6. Our Al Anon family groups ought never endorse, finance, or lend our name to any outside enterprise, lest problems of money, property and prestige divert us from our primary spiritual aim. Although a separate entity, we should always cooperate with Alcoholics Anonymous.

7. Every group ought to be fully self-supporting, declining outside contributions.

8. Al Anon Twelfth Step work should remain forever nonprofessional, but our service centers may employ special workers.

9. Our groups, as such, ought never be organized; but we may create service boards or committees directly responsible to those they serve.

10. The Al Anon Family Groups have no opinion on outside issues; hence our name ought never be drawn into public controversy.

11. Our public relations policy is based on attraction rather than promotion; we need always maintain personal anonymity at the level of press, radio, and films. We need guard with special care the anonymity of all AA members.

12. Anonymity is the spiritual foundation of all our traditions; ever reminding us to place principles above personalities.

Forever4you 01-17-2010 01:25 PM

This would be very much appreciated.

bookwyrm 01-18-2010 12:56 AM

I would love it if you would do this! I've never really looked at the traditions before - they look interesting.:thanks

ivelostmytrust 01-18-2010 08:50 AM

Definitely interested! Thanks for the info.

wuzzled 01-18-2010 12:37 PM

After attending Al-anon for a little over a year, I think I am ready (and need to) begin working the steps. I figure I have little to lose by doing so, and hopefully much to gain.

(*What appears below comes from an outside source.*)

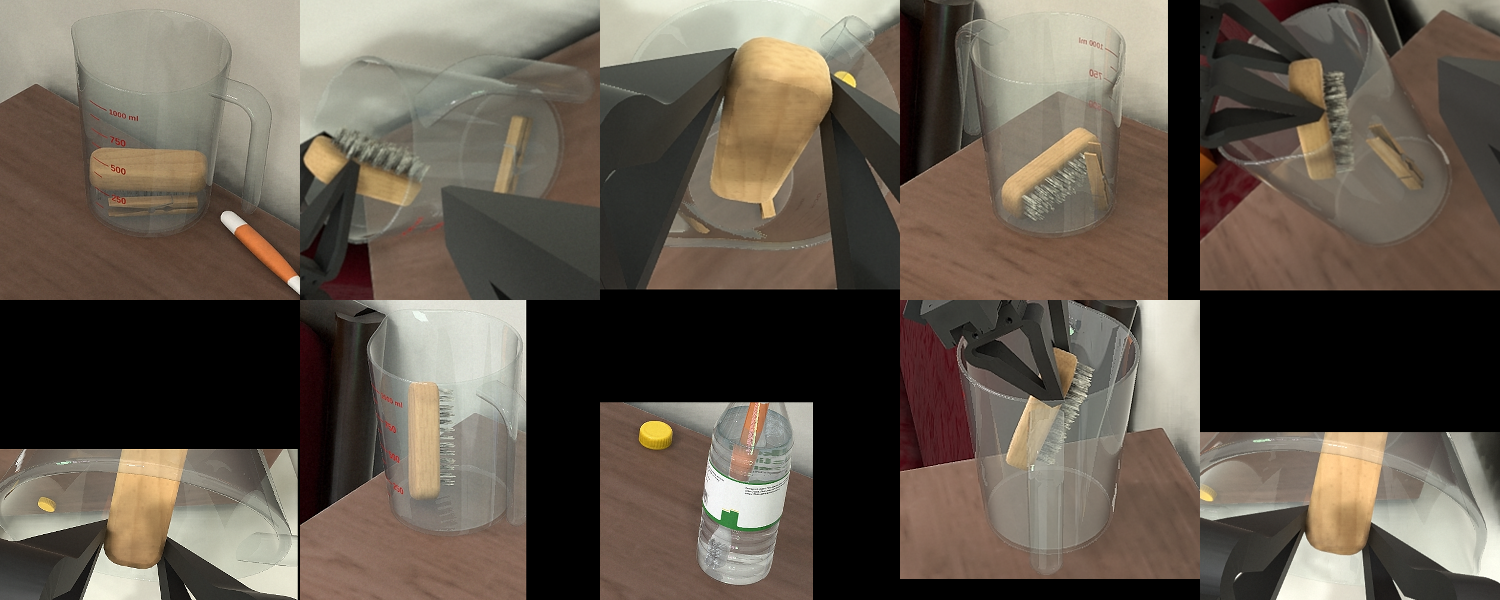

I don't understand how it works or why it works, but I've been told numerous times that It works if you work it. Ones before me that have worked it say that it has changed their life, that their life is so much better as a result of working the steps.

Just wondering though, how and why it works?

CatsPajamas 01-18-2010 04:23 PM

Honestly, it works because it works. For me, I learned about myself. I learned where I stopped and someone else started. I learned what I could and could not control in my world. Working the steps taught me about setting and maintaining healthy personal boundaries. I learned about where I came from and why I did some of the things I did and believed some of the things I believed.

And maybe there's a little bit of magic in there too. Who am I to say otherwise?